A Mexican photojournalist was shot dead outside his home in the northern city of Tijuana on Monday, the same day press groups said a reporter had been killed in the Gulf coast state of Veracruz last week.
The two journalists were said to have chronicled their country’s slide into drug-and-corruption-fuelled violence.
“Unfortunately, I couldn’t do anything for him,” Elena Martínez, wife of photojournalist Margarito Martínez Esquivel, told the San Diego Union-Tribune, one of the numerous international outlets the journalist had worked with, including the BBC, the Los Angeles Times, and The Washington Post.
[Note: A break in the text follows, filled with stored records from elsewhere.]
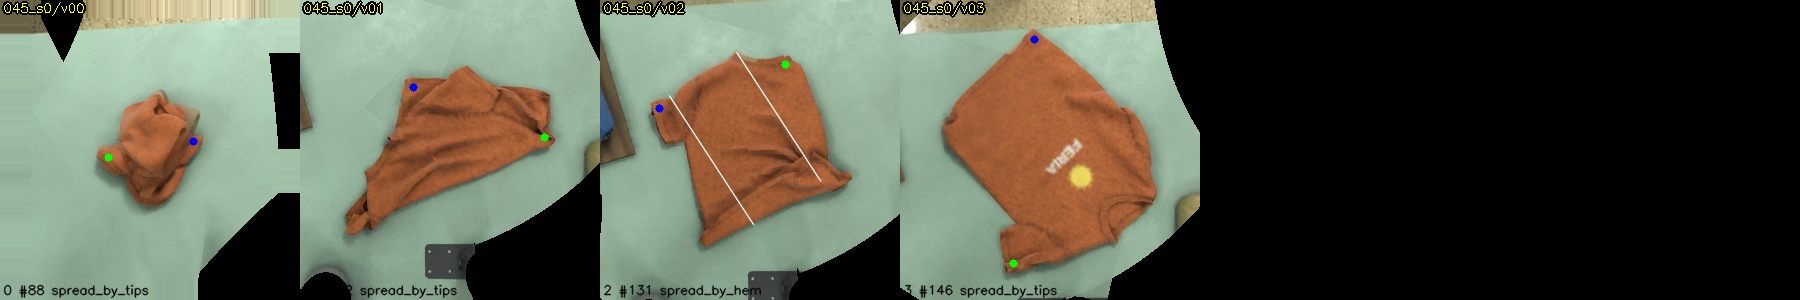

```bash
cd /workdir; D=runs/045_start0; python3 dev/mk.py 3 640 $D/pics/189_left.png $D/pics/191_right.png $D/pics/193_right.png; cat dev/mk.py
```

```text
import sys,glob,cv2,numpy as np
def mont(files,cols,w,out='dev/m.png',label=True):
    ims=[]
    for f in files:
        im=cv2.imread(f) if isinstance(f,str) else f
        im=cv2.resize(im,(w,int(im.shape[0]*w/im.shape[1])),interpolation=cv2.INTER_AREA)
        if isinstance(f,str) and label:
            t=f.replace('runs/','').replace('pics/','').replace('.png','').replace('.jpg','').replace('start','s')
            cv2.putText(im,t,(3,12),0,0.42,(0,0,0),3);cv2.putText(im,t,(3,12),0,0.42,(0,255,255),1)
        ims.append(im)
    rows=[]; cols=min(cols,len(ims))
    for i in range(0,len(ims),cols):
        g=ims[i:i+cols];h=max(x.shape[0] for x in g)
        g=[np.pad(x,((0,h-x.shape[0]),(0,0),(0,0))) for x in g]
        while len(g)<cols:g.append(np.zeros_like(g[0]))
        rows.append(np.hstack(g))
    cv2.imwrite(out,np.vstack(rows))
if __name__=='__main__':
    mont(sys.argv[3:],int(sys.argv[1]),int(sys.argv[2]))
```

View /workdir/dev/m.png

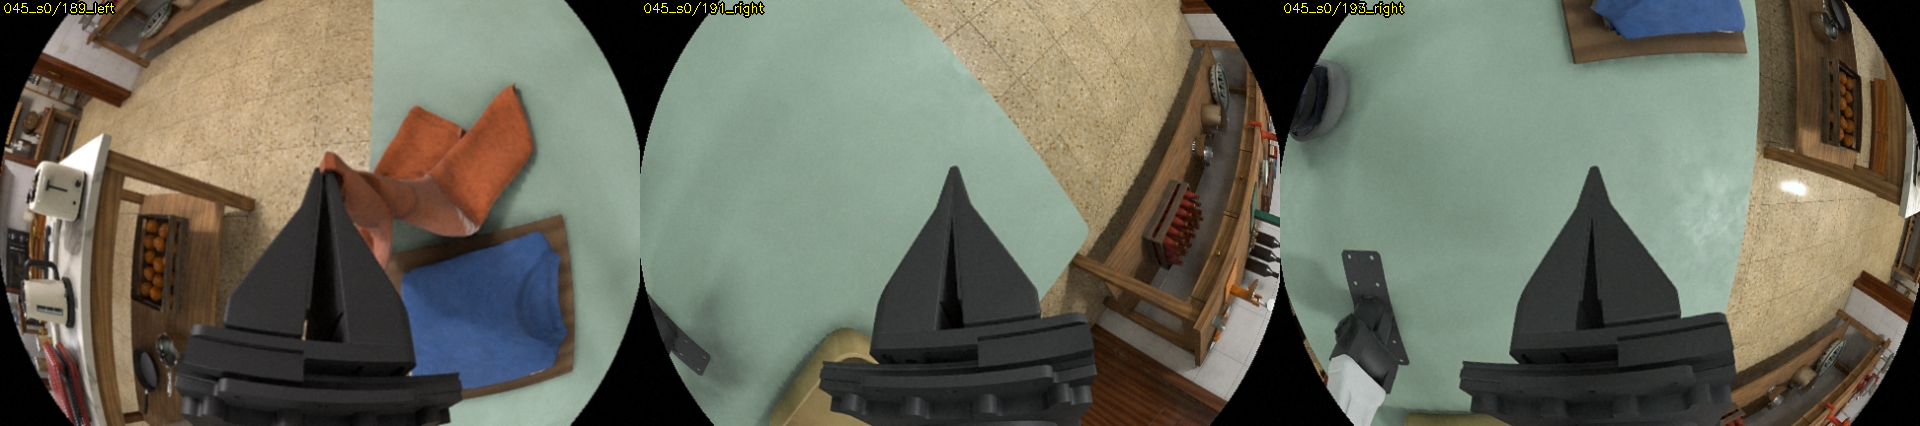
Martínez’s death came a week after another journalist, José Luis Gamboa, was fatally stabbed in Veracruz, one of Mexico’s most violent regions.
Last year Gamboa lamented how parts of the government, instead of fighting drug trafficking, had been sucked into “a great criminal association” with the cartels.
“The Mexican population still hasn’t grasped how serious this is,” Gamboa said.
“It’s shocking to have this happen so early in the year and to have one murder happen so shortly after the other,” Mexico representative for the Committee to Protect Journalists Jan-Albert Hootsen said.
Meanwhile, the Tijuana-based press collective Yo Sí Soy Periodista (Yes, I’m a journalist) demanded a swift investigation into the killing of Martínez.
The group said Martínez was the 29th Mexican journalist to be killed since Mexico’s president, Andrés Manuel López Obrador, took power in December 2018.
Last year, nine journalists were murdered.